Меня допрашивали два дня подряд. Задавали одни и те же вопросы, а я давала на них одни и те же ответы, улыбаясь самой лучезарной улыбкой из арсенала Принцессы Тай. Однако все мои вопросы натыкались на непроницаемую стену молчания, ответные нападки или угрозы. Когда я спрашивала, могу ли я выйти в туалет, они поджимали губы и отводили глаза. На вопрос, кто на меня донес, агент Холт сострил:

— Ты же знаешь, что такое дружба, милочка: ложь, предательство и разочарование.

И эти слова сузили круг подозреваемых до… кого? Иды? Чарли? Эдди? Кого-то из сестер Лим? Музыканта из оркестра? Может, Монро? Или кто-то из мужчин, с кем я встречалась после того, как стала Принцессой Тай, что-то заподозрил и поделился с кем-то своими мыслями, случайно попав в точку?
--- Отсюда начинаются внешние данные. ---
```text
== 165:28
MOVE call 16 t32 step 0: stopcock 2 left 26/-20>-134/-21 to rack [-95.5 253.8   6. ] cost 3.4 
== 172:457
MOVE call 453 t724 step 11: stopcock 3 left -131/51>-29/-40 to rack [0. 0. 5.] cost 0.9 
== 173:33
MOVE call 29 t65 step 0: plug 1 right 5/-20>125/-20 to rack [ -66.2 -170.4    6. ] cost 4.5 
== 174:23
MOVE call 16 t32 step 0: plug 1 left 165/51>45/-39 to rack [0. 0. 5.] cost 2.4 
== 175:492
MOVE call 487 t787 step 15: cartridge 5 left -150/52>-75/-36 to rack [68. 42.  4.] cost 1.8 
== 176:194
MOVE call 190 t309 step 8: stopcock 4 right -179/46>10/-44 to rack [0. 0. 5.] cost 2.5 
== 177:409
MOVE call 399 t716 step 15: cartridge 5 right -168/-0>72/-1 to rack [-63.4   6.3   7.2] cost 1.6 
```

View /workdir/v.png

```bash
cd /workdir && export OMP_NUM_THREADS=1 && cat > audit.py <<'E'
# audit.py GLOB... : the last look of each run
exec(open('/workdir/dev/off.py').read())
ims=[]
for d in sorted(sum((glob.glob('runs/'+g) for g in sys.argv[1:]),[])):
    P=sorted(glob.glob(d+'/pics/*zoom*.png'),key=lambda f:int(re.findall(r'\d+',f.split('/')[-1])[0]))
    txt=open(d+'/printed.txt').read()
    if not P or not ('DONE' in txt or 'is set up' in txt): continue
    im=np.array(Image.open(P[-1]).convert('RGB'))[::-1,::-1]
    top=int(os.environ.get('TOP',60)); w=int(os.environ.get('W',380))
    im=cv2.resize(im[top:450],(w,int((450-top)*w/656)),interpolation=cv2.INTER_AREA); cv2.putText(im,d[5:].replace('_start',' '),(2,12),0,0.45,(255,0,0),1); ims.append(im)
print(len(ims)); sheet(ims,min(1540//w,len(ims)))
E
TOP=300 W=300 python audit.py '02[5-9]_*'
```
Когда агенту Холту надоели мои вопросы, он пригрозил:

— Здесь есть люди построже нас. Ты хочешь оказаться в такой же комнате с ними?

Он действительно собирался исполнить свою угрозу? Мне не хотелось узнать это на практике, поэтому я решила стать немного сговорчивее.

Когда агент Холт стал наседать на меня с вопросами насчет того, почему моя семья всегда предпочитала жить возле военно-морских баз, я ответила:

— Там жилье дешевле.

Этот ответ ему не понравился.

— Итак, как давно ты и твоя семья шпионят за Америкой?! — проорал он, приблизив лицо почти вплотную к моему.

На ночь меня заперли в камеру, поставив туда поднос с едой. Мне было нельзя пользоваться телефоном, мне не дали одежды, зубной щетки или расчески. Я не плакала только потому, что внутри меня все кипело. Кто-то меня сдал. Я повторяла это снова и снова, всю ночь. Потом, устав от этого, я вспомнила высказывание, которое часто говорила мама: «Саки наита карасу га мо варау» — «Ворона, только что проливавшая слезы, сейчас уже заливается смехом». Она объясняла это тем, что в японском языке слово «плакать» звучит совсем как птичий крик, хоть и пишется оно иными иероглифами.

«Вороны умны и сильны, они выживут в любых обстоятельствах, — говорила она. — Не забывай, Кимико, что гайдзины, белые, не понимают, плачем мы или смеемся, потому что не видят в нас людей. А это значит, что ты всегда можешь вылететь на свободу и снова смеяться в открытом небе».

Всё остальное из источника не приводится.